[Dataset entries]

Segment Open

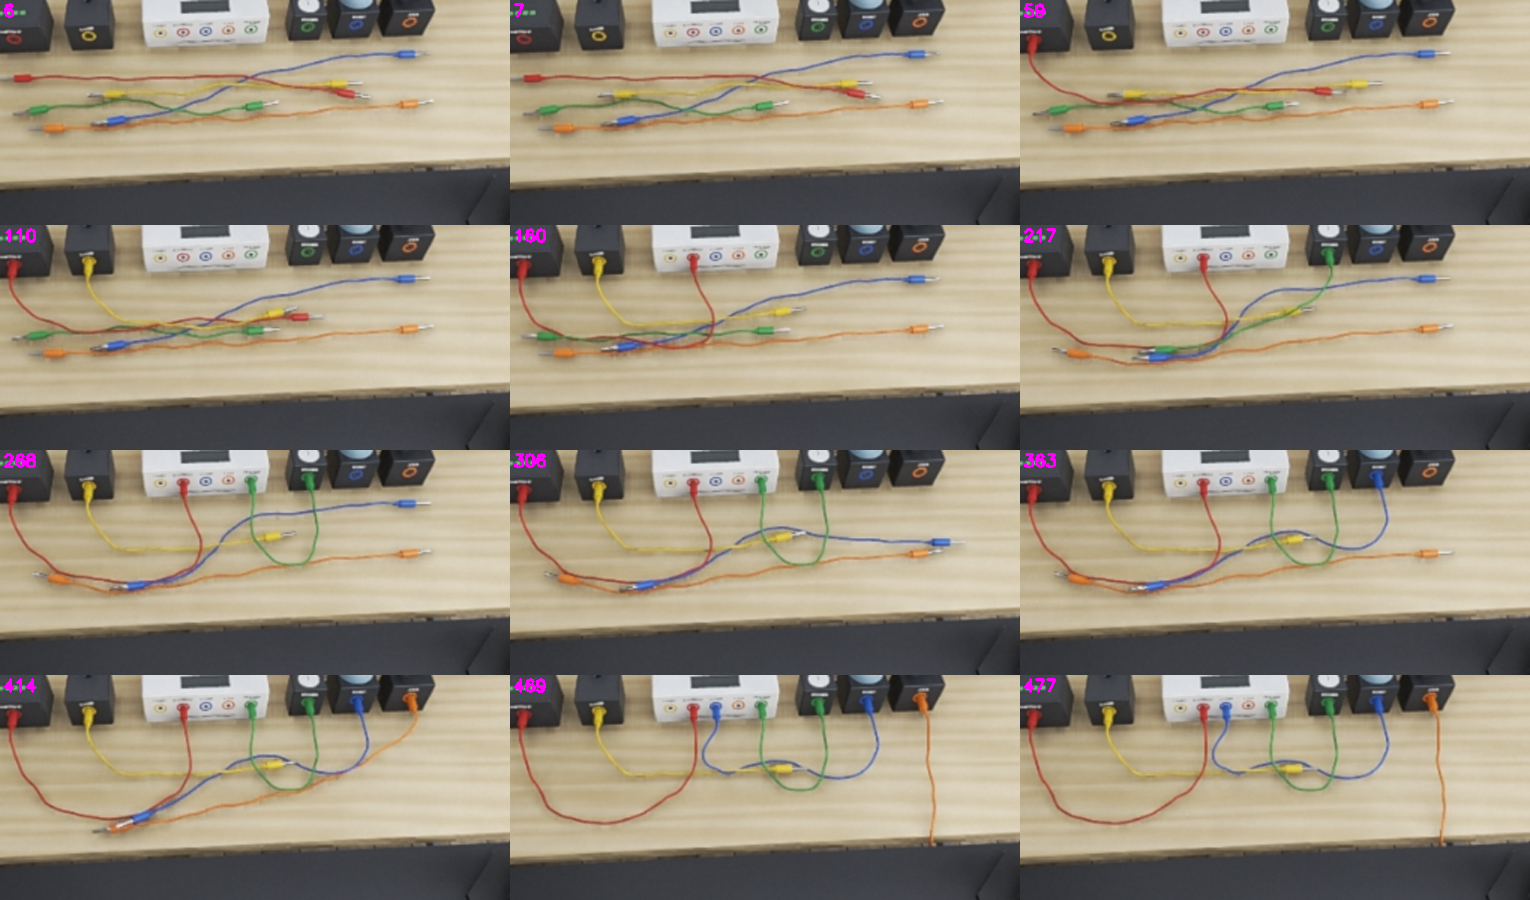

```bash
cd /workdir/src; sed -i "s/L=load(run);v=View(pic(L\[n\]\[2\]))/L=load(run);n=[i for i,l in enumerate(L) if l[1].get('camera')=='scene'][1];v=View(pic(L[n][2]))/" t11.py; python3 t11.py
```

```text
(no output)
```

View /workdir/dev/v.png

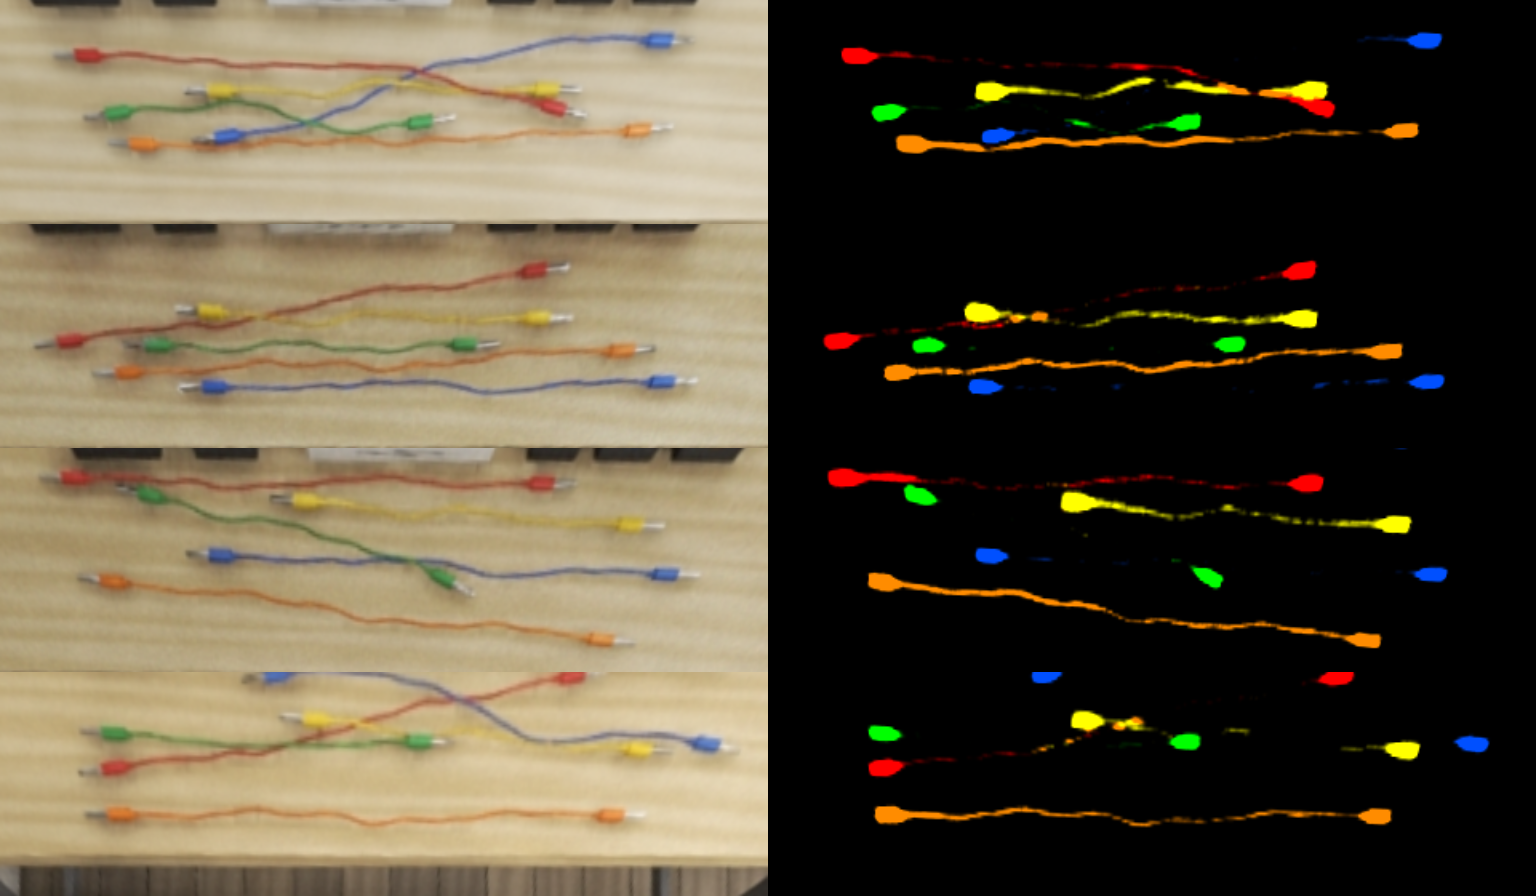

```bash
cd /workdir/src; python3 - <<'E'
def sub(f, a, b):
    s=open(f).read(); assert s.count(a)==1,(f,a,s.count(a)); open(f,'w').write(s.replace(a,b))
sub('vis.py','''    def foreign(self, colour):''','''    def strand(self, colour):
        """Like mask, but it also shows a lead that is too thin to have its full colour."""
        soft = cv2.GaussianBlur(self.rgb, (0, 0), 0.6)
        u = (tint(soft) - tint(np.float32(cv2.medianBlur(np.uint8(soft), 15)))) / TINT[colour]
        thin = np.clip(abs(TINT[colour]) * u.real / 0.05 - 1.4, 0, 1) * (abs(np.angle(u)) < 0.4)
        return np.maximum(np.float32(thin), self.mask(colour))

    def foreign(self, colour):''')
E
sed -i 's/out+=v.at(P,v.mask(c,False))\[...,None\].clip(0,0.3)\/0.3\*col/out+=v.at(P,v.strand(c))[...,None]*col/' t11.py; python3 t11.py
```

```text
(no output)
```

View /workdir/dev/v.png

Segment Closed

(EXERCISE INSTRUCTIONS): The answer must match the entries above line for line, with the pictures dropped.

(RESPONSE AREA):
```bash
cd /workdir/src; sed -i "s/L=load(run);v=View(pic(L\[n\]\[2\]))/L=load(run);n=[i for i,l in enumerate(L) if l[1].get('camera')=='scene'][1];v=View(pic(L[n][2]))/" t11.py; python3 t11.py
```

```text
(no output)
```

View /workdir/dev/v.png


```bash
cd /workdir/src; python3 - <<'E'
def sub(f, a, b):
    s=open(f).read(); assert s.count(a)==1,(f,a,s.count(a)); open(f,'w').write(s.replace(a,b))
sub('vis.py','''    def foreign(self, colour):''','''    def strand(self, colour):
        """Like mask, but it also shows a lead that is too thin to have its full colour."""
        soft = cv2.GaussianBlur(self.rgb, (0, 0), 0.6)
        u = (tint(soft) - tint(np.float32(cv2.medianBlur(np.uint8(soft), 15)))) / TINT[colour]
        thin = np.clip(abs(TINT[colour]) * u.real / 0.05 - 1.4, 0, 1) * (abs(np.angle(u)) < 0.4)
        return np.maximum(np.float32(thin), self.mask(colour))

    def foreign(self, colour):''')
E
sed -i 's/out+=v.at(P,v.mask(c,False))\[...,None\].clip(0,0.3)\/0.3\*col/out+=v.at(P,v.strand(c))[...,None]*col/' t11.py; python3 t11.py
```

```text
(no output)
```

View /workdir/dev/v.png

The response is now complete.